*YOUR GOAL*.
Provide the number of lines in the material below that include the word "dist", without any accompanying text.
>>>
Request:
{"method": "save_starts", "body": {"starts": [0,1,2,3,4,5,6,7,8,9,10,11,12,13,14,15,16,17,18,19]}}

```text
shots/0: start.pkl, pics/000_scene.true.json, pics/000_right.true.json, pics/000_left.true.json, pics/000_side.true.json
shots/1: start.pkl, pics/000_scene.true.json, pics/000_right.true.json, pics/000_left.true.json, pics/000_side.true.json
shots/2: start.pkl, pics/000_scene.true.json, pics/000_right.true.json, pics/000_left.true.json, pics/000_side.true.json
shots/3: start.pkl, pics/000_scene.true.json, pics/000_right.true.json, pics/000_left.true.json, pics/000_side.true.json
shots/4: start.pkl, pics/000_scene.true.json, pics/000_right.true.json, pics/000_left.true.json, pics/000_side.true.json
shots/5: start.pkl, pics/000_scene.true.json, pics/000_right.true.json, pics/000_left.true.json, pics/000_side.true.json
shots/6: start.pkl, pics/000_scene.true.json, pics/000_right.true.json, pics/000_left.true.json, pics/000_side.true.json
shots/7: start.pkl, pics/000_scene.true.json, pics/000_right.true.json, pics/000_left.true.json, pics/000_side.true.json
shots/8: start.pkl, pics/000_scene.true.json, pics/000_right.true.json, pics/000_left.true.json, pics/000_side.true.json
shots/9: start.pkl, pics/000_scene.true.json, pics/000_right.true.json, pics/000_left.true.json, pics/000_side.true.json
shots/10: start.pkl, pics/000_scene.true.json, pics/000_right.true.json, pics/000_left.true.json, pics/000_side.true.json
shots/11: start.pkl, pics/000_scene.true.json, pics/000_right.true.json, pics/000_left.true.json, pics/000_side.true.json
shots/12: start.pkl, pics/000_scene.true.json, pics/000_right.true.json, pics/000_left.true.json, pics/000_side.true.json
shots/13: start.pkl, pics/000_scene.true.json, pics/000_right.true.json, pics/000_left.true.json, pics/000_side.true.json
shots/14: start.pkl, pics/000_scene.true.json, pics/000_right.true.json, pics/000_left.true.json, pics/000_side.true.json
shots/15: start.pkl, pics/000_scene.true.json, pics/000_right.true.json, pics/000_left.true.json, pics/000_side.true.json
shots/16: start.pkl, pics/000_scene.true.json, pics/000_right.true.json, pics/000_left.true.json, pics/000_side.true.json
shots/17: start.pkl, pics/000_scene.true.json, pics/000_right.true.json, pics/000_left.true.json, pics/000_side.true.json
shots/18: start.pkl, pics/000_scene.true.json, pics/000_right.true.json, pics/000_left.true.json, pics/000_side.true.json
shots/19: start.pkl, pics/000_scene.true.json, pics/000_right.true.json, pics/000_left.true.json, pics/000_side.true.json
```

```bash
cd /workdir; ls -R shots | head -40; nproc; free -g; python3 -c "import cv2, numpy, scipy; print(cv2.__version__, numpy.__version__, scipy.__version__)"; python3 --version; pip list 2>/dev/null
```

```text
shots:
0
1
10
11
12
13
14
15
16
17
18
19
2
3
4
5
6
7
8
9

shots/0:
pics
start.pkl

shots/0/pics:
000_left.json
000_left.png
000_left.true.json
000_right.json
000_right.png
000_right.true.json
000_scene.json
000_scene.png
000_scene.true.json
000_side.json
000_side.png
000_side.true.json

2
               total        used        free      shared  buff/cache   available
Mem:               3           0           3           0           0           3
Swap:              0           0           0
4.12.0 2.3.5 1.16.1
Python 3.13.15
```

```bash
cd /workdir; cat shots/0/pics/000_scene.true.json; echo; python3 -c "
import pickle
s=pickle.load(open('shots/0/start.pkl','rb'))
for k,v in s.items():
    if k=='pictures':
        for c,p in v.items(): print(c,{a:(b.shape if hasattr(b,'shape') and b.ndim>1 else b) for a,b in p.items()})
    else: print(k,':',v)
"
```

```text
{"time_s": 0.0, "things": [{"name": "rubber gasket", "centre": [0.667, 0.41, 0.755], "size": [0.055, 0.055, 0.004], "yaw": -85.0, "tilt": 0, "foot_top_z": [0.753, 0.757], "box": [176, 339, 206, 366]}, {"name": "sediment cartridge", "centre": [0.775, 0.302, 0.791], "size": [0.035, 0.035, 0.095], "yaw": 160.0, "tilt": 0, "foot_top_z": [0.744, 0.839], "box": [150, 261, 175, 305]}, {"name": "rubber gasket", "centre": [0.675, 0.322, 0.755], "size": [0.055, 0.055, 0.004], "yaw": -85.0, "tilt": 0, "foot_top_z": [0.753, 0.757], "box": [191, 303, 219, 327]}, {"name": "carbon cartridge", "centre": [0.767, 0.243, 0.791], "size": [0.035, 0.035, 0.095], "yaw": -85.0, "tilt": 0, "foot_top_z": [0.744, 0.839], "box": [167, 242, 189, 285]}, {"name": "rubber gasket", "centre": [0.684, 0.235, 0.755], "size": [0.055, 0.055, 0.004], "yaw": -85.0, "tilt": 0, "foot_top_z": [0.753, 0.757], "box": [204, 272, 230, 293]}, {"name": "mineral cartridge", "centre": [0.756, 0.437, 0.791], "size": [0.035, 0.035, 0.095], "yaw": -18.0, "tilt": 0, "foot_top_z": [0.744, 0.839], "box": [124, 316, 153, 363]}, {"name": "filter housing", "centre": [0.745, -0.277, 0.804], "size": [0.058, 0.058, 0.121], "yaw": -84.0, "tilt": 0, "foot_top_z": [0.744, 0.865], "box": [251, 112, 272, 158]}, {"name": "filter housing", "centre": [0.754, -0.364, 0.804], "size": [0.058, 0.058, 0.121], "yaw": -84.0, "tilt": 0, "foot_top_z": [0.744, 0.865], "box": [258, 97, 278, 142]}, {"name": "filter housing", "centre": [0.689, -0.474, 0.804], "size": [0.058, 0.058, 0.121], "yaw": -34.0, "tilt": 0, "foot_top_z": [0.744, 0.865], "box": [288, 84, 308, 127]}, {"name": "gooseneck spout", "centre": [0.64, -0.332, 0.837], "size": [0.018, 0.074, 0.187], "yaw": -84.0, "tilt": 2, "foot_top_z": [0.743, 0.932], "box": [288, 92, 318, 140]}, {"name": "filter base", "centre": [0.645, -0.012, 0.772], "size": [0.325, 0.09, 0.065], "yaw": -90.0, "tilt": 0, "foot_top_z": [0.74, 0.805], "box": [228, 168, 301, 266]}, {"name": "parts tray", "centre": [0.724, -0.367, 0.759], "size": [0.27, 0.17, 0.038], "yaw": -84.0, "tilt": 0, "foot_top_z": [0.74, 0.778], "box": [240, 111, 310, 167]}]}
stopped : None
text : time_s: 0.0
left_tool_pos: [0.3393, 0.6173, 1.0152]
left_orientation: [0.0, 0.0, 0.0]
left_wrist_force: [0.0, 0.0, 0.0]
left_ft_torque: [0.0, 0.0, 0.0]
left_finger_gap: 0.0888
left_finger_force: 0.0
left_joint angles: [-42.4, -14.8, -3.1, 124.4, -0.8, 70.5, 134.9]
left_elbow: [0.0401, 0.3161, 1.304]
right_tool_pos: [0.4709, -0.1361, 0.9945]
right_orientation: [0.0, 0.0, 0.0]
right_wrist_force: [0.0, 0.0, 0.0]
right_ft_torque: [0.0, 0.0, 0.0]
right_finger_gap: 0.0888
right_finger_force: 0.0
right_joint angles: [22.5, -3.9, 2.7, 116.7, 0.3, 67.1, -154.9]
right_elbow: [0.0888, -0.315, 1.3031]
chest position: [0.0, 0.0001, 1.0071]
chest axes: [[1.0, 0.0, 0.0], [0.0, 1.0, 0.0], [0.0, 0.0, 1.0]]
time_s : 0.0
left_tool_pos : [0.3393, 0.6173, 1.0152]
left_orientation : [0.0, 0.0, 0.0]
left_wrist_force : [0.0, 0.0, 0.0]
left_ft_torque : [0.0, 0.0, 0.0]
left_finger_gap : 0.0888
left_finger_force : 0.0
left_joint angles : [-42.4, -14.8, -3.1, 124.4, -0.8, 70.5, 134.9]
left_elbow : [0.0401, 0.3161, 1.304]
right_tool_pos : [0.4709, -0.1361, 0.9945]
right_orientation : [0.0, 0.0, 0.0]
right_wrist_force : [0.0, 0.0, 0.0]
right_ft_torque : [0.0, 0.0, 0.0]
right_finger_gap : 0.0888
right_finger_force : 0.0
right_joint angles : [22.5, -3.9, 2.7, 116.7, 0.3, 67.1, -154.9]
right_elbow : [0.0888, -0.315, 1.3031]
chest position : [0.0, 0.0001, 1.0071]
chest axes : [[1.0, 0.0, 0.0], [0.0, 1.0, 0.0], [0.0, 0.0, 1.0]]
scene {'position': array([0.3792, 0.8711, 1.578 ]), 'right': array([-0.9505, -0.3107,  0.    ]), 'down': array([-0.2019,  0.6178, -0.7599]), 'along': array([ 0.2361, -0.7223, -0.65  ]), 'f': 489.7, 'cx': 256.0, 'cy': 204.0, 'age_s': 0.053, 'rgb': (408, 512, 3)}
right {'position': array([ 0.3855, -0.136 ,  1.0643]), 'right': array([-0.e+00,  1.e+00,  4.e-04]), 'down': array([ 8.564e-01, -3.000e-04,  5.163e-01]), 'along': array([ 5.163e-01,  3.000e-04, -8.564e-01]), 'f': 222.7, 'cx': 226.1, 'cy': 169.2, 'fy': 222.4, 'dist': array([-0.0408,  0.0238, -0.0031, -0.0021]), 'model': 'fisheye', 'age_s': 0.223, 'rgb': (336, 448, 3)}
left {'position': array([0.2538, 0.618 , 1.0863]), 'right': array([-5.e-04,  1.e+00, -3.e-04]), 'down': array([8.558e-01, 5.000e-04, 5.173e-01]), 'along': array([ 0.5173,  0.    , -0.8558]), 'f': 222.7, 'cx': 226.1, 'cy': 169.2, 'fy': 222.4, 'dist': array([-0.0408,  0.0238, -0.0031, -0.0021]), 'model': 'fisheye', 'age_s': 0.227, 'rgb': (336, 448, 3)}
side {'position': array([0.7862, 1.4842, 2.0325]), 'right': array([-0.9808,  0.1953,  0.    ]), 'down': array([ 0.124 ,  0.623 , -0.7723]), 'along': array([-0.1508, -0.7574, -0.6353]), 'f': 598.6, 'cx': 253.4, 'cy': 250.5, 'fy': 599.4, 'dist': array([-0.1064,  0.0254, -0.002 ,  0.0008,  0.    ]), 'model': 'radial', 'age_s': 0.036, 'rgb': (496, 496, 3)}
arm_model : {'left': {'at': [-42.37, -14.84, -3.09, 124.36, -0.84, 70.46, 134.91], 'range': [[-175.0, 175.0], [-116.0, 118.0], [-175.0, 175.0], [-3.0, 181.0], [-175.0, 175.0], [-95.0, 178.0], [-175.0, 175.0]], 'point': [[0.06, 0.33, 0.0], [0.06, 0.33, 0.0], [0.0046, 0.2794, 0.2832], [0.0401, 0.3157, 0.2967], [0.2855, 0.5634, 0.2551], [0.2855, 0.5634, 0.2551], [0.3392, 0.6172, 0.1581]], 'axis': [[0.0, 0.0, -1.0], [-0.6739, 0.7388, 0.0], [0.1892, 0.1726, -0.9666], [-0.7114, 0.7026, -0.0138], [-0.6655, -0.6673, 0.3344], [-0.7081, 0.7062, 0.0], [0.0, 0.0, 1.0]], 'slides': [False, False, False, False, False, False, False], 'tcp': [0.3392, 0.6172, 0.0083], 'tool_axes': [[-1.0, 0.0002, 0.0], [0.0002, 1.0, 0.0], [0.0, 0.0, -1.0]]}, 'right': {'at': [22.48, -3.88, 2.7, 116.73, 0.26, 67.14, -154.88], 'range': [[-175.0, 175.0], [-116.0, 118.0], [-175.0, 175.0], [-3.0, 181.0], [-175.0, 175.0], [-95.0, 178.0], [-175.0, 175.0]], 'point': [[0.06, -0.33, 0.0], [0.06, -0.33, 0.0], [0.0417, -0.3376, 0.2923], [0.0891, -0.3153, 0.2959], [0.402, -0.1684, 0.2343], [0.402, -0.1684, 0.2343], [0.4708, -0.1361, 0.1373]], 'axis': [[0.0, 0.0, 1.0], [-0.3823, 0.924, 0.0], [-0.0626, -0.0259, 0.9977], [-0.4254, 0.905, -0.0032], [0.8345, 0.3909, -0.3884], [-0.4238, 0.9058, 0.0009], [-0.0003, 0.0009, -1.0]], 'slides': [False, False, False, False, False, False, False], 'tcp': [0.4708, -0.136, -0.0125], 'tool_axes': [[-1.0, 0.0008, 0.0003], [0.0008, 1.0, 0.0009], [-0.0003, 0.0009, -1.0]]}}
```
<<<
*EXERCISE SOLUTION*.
3